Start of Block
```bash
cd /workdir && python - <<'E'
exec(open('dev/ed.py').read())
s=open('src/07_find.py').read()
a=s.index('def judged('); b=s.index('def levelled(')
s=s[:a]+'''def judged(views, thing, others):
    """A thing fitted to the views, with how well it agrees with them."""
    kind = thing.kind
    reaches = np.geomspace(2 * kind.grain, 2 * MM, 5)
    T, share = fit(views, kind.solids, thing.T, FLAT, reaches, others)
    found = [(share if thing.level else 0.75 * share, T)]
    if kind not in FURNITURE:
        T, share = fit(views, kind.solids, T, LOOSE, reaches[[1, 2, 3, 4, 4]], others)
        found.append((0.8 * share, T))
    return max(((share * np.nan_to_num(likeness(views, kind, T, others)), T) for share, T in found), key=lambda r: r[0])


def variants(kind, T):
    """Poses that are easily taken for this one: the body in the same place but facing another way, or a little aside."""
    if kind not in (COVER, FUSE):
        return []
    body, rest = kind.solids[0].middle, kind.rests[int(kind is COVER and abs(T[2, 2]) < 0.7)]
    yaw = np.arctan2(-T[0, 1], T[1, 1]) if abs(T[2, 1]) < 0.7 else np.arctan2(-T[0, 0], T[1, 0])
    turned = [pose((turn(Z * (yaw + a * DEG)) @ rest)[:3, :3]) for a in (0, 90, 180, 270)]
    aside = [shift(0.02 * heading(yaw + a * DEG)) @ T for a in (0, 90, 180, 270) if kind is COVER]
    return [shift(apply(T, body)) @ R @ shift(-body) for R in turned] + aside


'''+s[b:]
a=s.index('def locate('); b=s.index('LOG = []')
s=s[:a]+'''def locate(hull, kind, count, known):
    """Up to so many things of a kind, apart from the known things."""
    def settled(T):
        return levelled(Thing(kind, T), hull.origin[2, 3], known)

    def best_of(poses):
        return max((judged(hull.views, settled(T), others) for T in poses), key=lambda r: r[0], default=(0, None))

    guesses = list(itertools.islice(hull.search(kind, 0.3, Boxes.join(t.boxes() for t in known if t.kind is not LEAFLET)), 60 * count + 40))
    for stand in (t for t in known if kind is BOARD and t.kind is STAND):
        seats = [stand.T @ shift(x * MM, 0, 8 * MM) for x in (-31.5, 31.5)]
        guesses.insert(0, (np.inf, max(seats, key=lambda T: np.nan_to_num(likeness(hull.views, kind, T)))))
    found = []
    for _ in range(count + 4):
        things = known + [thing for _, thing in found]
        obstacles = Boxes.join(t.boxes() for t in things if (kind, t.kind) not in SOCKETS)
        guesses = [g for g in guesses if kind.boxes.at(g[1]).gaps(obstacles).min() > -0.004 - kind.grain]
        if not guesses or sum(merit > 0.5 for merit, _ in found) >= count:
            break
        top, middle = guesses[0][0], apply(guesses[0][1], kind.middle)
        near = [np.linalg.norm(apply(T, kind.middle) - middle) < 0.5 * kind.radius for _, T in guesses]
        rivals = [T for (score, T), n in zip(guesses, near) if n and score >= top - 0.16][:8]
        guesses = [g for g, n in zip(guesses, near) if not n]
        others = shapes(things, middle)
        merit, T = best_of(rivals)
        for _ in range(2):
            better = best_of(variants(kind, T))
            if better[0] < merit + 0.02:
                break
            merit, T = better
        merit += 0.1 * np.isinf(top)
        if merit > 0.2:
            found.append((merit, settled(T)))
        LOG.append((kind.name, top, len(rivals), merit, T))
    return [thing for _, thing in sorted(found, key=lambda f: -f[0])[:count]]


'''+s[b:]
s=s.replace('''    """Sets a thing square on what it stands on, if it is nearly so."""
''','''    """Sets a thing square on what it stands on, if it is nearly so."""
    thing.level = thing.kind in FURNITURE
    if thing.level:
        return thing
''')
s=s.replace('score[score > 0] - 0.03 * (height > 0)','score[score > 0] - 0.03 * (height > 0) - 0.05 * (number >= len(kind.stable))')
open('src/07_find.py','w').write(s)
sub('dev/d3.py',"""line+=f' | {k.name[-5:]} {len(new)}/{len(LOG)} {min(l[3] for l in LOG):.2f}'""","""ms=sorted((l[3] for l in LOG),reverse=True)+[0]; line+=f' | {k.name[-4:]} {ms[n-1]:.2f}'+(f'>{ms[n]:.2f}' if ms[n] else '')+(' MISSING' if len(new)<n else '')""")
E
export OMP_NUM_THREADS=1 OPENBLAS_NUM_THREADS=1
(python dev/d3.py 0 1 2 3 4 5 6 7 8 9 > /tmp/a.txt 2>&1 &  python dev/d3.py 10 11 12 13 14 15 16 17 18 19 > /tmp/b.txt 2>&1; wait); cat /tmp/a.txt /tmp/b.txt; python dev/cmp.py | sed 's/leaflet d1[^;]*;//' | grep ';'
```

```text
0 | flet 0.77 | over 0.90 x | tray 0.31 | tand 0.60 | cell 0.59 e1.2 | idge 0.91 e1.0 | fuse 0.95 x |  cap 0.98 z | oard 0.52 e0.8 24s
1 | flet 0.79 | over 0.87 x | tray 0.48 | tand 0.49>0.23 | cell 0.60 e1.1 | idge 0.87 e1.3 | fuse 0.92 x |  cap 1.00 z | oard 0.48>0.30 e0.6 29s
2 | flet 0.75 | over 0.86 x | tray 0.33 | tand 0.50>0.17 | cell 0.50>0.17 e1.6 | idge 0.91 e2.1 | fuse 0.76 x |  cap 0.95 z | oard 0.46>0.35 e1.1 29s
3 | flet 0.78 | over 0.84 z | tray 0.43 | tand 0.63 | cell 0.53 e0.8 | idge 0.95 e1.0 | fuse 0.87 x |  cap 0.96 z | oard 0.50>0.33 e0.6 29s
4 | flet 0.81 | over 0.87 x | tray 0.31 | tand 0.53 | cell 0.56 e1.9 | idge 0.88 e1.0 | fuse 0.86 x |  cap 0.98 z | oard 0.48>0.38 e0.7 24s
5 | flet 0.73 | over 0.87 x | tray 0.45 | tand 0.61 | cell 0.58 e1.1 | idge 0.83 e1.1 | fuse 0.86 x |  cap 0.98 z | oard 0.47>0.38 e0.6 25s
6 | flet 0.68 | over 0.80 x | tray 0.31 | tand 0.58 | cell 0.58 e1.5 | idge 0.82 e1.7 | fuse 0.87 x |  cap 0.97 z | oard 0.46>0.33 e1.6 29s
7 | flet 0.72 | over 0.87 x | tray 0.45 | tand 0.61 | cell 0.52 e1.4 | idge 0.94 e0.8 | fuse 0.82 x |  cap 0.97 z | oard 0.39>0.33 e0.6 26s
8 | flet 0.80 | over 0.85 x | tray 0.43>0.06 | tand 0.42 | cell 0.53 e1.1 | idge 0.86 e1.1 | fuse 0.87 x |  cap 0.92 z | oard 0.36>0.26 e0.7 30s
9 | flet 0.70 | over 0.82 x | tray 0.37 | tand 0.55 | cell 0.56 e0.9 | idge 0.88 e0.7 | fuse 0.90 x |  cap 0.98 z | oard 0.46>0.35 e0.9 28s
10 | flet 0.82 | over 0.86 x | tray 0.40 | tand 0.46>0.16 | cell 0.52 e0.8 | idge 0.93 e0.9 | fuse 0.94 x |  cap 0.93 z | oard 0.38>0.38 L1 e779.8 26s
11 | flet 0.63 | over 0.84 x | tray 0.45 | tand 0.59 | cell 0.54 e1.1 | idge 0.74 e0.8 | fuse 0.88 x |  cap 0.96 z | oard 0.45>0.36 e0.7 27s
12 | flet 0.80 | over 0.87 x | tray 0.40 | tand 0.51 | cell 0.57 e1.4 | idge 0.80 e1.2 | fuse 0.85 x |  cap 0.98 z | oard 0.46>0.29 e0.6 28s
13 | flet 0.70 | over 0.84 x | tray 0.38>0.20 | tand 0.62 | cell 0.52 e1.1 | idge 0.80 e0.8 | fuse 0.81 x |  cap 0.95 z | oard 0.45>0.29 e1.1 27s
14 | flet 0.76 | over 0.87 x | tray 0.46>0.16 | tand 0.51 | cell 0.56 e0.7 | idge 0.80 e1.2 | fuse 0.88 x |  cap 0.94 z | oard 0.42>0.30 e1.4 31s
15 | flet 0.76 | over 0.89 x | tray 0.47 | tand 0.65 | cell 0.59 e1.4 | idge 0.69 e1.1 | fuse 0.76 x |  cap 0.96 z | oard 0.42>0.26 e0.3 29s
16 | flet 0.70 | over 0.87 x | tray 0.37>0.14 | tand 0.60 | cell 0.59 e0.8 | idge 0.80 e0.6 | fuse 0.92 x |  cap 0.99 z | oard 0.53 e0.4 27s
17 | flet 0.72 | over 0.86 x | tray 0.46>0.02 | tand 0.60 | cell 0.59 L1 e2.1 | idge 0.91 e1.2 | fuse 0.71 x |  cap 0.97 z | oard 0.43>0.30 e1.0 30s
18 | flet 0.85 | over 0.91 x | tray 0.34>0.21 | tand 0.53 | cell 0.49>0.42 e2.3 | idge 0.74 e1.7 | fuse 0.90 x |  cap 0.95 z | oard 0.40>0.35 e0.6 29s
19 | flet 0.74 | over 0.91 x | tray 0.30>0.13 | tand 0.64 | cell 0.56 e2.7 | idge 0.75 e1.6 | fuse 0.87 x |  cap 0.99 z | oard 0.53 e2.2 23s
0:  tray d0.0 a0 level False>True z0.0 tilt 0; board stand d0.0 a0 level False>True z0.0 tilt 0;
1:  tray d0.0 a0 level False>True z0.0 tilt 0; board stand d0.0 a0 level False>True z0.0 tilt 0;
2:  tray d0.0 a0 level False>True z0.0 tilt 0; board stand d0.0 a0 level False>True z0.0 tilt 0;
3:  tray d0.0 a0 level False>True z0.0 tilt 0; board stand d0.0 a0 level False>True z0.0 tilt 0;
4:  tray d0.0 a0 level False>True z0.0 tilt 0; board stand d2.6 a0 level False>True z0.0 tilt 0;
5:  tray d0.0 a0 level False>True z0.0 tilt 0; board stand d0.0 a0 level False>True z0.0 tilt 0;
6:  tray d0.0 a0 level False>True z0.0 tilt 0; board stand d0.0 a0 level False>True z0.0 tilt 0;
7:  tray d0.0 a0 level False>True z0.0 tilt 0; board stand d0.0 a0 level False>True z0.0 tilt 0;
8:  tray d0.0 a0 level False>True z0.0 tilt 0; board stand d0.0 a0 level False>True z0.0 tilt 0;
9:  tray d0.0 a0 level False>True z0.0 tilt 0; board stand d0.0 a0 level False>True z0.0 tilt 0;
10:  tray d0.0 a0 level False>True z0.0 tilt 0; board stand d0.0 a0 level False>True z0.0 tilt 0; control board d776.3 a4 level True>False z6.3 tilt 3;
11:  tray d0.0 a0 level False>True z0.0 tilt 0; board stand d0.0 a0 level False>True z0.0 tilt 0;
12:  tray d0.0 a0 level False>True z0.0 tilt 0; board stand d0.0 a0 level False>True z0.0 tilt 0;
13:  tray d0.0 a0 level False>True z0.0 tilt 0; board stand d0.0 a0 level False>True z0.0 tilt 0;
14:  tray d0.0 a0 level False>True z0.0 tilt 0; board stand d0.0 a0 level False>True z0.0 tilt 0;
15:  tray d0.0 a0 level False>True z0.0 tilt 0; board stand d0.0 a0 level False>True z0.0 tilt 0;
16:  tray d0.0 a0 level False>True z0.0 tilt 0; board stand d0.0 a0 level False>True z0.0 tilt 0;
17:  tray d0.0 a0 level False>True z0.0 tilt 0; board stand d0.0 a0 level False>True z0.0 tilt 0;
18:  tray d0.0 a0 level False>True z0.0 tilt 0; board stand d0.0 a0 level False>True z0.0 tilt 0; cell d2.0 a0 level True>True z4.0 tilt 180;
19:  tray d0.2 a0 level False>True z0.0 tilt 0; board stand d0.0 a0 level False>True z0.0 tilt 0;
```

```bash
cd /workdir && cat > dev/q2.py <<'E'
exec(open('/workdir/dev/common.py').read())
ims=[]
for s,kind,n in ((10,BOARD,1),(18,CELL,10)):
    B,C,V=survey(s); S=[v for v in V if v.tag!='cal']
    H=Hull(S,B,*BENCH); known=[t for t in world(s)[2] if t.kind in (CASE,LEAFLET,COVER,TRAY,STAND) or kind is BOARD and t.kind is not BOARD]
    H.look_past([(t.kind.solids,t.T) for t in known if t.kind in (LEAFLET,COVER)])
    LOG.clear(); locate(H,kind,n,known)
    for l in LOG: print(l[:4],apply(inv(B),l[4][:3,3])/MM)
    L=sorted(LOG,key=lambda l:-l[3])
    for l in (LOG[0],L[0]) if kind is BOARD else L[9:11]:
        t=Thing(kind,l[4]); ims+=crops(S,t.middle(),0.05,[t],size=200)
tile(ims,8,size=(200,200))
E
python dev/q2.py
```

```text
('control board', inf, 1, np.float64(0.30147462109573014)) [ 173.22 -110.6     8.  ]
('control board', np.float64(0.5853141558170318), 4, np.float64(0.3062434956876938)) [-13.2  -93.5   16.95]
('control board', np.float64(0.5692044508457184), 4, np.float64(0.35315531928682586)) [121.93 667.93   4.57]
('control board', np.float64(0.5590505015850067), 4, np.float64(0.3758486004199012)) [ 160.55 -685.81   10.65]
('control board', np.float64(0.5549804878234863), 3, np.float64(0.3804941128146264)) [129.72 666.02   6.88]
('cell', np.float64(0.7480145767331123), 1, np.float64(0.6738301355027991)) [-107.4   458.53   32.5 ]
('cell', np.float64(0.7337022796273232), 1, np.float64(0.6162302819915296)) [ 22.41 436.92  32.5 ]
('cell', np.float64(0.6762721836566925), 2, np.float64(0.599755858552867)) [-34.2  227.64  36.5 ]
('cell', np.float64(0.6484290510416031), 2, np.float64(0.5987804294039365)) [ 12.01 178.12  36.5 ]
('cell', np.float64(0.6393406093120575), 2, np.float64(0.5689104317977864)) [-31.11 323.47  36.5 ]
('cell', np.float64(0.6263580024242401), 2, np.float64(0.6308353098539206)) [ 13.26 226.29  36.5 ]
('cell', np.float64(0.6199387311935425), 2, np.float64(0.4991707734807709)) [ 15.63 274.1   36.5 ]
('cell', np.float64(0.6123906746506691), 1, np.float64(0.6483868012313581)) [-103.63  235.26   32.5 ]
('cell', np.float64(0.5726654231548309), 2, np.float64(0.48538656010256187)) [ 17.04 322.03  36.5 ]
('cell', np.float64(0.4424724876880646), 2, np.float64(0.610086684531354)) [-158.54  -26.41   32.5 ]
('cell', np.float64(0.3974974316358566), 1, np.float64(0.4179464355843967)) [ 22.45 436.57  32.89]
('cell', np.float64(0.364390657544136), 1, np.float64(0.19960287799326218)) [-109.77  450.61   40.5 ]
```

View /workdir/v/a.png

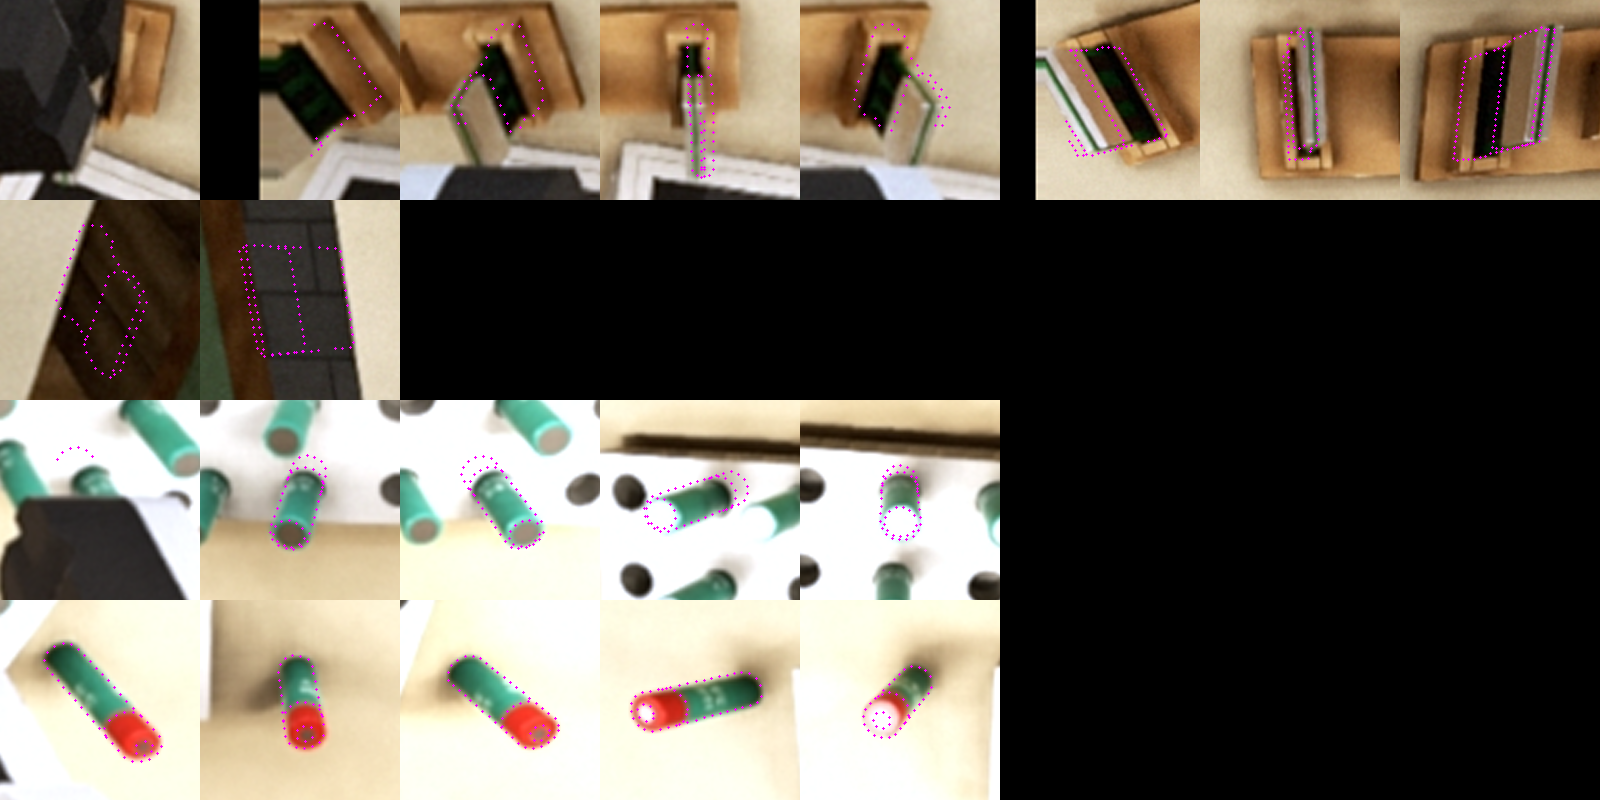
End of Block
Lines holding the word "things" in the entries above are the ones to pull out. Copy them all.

    """Up to so many things of a kind, apart from the known things."""
        things = known + [thing for _, thing in found]
        obstacles = Boxes.join(t.boxes() for t in things if (kind, t.kind) not in SOCKETS)
        others = shapes(things, middle)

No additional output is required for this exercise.